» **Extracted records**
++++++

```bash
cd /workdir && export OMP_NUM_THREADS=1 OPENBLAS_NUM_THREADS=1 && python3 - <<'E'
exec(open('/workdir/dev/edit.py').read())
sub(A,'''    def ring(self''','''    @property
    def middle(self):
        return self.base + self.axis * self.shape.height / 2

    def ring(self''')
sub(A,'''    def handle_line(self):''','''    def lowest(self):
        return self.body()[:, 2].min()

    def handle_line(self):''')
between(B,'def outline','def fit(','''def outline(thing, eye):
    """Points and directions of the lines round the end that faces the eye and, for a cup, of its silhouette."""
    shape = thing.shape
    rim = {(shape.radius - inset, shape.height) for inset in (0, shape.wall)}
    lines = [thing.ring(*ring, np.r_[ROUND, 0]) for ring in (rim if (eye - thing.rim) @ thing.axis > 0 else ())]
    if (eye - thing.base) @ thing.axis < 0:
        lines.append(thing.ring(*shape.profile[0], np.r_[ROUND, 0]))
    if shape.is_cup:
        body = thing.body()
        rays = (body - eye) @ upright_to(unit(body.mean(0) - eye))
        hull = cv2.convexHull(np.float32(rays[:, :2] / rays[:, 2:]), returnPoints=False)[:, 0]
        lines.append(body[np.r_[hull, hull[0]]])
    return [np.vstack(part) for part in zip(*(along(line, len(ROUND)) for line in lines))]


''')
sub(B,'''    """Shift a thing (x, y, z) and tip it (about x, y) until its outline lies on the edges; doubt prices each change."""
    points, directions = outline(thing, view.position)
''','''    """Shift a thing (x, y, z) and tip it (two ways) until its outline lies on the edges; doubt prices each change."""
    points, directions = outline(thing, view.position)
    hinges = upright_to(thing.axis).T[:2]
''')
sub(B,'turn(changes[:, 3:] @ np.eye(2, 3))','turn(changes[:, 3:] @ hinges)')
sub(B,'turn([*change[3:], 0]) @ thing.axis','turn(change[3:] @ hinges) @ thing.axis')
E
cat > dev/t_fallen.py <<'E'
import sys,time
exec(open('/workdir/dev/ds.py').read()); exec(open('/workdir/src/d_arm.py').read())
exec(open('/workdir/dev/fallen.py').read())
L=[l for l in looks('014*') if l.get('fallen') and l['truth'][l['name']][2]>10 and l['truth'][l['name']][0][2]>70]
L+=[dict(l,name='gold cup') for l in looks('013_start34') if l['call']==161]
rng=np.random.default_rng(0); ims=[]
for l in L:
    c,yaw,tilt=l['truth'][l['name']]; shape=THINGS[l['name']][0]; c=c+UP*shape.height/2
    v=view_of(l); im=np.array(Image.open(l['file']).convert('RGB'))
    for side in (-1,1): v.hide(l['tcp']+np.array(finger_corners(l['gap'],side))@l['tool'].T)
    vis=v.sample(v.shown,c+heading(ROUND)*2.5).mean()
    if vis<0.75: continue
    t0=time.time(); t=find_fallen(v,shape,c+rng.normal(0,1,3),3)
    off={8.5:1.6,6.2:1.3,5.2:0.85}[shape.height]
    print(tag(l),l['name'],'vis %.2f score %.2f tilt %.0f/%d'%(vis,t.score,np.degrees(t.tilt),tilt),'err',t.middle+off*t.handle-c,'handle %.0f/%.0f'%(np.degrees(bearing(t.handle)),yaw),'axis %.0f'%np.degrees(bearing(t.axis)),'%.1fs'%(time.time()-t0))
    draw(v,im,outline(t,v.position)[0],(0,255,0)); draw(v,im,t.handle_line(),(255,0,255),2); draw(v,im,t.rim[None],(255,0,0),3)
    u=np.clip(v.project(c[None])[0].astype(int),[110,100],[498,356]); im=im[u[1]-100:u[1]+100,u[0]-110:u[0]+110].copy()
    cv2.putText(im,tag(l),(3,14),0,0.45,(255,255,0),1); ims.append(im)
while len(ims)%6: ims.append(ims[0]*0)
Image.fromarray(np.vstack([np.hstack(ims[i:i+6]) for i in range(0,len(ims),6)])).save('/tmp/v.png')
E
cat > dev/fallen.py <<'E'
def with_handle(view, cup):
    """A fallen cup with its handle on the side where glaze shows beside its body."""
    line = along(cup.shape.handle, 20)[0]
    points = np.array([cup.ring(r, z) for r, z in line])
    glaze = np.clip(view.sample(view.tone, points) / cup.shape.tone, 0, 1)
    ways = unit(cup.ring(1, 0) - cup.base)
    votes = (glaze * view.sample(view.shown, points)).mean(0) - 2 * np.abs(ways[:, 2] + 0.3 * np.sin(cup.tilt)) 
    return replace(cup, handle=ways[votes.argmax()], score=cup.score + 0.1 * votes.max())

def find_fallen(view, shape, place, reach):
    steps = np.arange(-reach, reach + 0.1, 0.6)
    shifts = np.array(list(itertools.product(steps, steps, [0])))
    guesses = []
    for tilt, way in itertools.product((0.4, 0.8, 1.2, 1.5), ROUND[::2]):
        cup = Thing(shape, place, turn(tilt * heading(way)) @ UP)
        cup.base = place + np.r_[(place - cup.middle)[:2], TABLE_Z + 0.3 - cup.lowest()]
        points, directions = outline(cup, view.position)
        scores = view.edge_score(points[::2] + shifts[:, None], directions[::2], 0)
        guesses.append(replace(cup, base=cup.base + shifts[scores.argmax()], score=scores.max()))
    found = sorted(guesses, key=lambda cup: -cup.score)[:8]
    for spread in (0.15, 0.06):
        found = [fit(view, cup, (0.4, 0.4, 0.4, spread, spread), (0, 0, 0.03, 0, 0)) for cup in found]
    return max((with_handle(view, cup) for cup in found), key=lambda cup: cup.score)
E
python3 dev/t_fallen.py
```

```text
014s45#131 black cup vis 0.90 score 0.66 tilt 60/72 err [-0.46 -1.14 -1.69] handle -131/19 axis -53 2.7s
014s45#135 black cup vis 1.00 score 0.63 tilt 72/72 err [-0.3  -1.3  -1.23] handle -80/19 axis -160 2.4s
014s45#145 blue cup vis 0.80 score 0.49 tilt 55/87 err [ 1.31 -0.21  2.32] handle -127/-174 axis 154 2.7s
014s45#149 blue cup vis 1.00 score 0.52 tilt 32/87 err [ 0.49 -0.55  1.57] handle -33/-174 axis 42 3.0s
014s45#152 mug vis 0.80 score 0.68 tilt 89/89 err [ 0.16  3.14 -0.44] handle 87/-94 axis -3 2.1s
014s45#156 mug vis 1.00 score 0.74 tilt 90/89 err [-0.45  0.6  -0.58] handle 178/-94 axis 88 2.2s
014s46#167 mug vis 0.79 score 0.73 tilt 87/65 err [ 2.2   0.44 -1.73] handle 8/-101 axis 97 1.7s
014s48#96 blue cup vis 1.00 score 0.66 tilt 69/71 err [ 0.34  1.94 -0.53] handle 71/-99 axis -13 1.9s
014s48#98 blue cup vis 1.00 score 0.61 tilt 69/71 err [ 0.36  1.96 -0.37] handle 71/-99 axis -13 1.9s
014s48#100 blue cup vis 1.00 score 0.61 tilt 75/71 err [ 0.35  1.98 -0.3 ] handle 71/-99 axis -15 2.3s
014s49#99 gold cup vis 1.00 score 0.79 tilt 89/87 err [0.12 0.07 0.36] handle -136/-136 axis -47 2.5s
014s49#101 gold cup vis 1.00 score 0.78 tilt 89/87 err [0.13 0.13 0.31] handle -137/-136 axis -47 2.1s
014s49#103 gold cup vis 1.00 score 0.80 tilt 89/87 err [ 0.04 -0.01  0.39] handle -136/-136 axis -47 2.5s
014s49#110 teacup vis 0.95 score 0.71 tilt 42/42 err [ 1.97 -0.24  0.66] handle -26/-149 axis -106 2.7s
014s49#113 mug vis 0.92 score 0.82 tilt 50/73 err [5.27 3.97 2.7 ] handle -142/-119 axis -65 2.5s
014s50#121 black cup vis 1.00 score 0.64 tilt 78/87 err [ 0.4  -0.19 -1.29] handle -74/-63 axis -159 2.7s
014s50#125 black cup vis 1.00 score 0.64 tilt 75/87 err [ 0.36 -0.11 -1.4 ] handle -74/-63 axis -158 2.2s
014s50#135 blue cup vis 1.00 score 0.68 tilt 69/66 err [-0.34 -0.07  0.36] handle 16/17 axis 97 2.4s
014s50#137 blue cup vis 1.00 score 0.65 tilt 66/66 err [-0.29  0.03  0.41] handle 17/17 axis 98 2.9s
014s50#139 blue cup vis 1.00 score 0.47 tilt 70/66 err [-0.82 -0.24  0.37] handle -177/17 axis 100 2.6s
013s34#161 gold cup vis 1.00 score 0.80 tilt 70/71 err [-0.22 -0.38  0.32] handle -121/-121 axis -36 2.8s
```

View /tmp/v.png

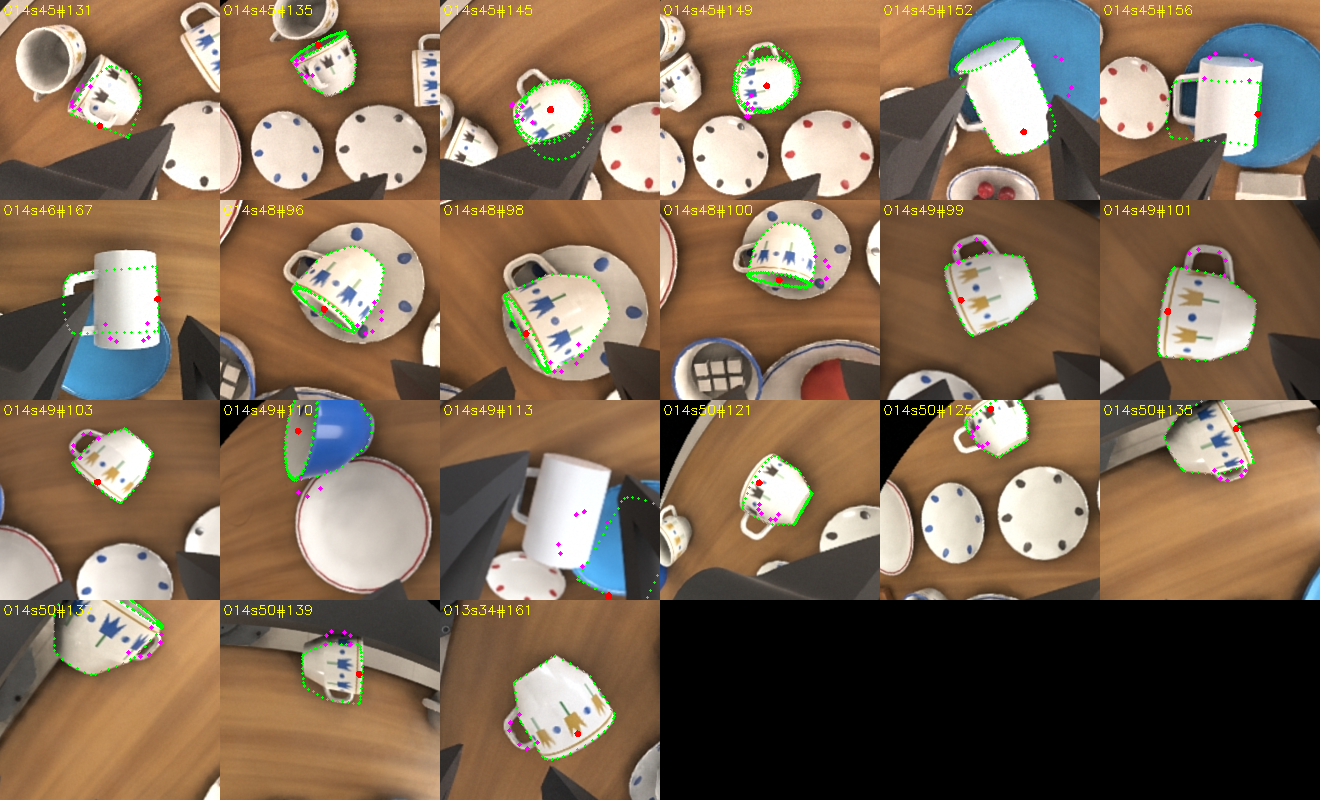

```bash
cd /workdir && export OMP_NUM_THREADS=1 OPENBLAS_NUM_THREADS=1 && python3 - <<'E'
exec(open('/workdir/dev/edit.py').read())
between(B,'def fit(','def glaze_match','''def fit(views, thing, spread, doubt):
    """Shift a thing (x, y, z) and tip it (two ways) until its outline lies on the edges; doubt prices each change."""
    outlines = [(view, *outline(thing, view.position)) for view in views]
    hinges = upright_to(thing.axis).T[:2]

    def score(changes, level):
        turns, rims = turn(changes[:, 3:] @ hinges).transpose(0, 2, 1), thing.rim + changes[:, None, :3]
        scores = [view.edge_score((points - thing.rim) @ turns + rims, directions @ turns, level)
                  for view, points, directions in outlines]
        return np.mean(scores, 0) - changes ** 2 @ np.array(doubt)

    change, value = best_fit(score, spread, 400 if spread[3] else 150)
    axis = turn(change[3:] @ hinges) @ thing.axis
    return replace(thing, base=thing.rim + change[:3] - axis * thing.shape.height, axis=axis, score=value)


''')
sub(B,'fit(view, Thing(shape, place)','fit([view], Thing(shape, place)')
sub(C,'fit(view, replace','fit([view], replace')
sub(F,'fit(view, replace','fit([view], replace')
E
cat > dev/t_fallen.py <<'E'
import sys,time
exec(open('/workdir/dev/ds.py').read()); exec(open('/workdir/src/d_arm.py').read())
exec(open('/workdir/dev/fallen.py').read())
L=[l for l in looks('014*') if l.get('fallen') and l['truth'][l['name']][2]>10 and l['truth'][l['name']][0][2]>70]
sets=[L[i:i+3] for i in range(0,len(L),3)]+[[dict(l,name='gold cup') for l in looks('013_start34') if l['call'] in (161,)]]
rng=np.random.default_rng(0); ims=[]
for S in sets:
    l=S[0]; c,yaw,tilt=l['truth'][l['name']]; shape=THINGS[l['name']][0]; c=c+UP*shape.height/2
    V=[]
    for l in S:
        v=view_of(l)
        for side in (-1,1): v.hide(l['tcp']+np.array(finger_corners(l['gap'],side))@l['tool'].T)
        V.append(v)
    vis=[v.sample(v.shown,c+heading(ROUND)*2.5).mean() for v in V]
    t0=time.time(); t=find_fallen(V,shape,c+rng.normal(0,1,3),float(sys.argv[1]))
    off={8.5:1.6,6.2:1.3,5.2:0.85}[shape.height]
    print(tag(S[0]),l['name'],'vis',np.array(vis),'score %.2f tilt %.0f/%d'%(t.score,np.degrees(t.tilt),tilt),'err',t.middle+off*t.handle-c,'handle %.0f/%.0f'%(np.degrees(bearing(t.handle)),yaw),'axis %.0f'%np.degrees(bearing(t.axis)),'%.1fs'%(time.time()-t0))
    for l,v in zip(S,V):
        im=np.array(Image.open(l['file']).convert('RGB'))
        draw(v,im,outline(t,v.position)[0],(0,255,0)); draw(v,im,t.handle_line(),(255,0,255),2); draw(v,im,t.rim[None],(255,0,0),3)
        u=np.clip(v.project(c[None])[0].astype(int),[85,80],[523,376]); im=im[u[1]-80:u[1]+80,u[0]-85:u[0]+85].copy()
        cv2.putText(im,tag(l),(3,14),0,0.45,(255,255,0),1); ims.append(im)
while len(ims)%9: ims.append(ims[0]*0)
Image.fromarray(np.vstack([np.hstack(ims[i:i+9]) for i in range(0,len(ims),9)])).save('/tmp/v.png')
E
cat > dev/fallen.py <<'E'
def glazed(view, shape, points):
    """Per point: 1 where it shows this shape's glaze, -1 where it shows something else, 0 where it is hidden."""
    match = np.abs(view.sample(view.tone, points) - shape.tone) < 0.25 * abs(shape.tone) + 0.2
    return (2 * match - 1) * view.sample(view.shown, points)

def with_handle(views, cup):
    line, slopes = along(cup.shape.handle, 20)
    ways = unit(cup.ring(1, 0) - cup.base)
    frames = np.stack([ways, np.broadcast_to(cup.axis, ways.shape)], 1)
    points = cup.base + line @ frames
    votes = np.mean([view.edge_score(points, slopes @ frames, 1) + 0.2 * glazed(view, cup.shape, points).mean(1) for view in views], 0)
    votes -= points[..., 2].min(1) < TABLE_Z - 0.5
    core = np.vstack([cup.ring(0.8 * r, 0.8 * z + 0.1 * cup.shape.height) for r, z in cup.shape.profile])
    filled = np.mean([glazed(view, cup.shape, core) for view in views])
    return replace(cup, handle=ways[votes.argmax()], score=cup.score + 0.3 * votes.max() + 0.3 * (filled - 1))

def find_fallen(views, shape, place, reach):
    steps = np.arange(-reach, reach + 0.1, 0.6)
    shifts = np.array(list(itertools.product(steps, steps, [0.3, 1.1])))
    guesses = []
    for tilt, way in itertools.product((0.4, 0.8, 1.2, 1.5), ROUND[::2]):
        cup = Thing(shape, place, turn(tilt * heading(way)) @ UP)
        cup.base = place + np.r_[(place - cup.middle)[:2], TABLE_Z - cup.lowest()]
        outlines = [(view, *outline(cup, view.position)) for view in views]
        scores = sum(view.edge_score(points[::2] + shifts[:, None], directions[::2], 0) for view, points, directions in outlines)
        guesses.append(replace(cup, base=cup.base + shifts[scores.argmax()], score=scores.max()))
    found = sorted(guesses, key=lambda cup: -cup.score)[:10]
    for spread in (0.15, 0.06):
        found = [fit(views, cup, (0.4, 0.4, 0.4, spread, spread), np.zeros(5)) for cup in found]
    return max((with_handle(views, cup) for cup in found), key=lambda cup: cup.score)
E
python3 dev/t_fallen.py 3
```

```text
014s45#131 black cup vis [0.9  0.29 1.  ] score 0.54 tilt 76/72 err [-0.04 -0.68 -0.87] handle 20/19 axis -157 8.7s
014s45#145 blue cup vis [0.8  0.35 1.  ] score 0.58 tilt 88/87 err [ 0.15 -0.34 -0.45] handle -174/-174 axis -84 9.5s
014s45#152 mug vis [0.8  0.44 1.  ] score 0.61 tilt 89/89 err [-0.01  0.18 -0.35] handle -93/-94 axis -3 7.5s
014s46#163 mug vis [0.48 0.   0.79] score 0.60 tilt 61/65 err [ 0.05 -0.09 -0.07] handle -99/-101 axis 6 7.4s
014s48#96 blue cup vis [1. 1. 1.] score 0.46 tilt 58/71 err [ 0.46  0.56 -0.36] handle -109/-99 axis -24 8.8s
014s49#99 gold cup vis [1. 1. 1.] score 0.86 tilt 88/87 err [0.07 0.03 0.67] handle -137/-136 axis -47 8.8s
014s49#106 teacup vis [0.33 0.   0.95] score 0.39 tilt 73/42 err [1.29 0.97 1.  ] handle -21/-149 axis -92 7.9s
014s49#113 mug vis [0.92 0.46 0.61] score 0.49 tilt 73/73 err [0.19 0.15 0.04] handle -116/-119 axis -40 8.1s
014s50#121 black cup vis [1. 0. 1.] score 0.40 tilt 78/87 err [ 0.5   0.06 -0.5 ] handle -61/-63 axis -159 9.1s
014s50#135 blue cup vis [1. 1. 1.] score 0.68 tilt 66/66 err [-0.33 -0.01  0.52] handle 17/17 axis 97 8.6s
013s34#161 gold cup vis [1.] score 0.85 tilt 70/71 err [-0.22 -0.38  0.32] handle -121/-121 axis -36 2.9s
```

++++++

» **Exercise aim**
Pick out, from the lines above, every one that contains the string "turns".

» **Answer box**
        turns, rims = turn(changes[:, 3:] @ hinges).transpose(0, 2, 1), thing.rim + changes[:, None, :3]
        scores = [view.edge_score((points - thing.rim) @ turns + rims, directions @ turns, level)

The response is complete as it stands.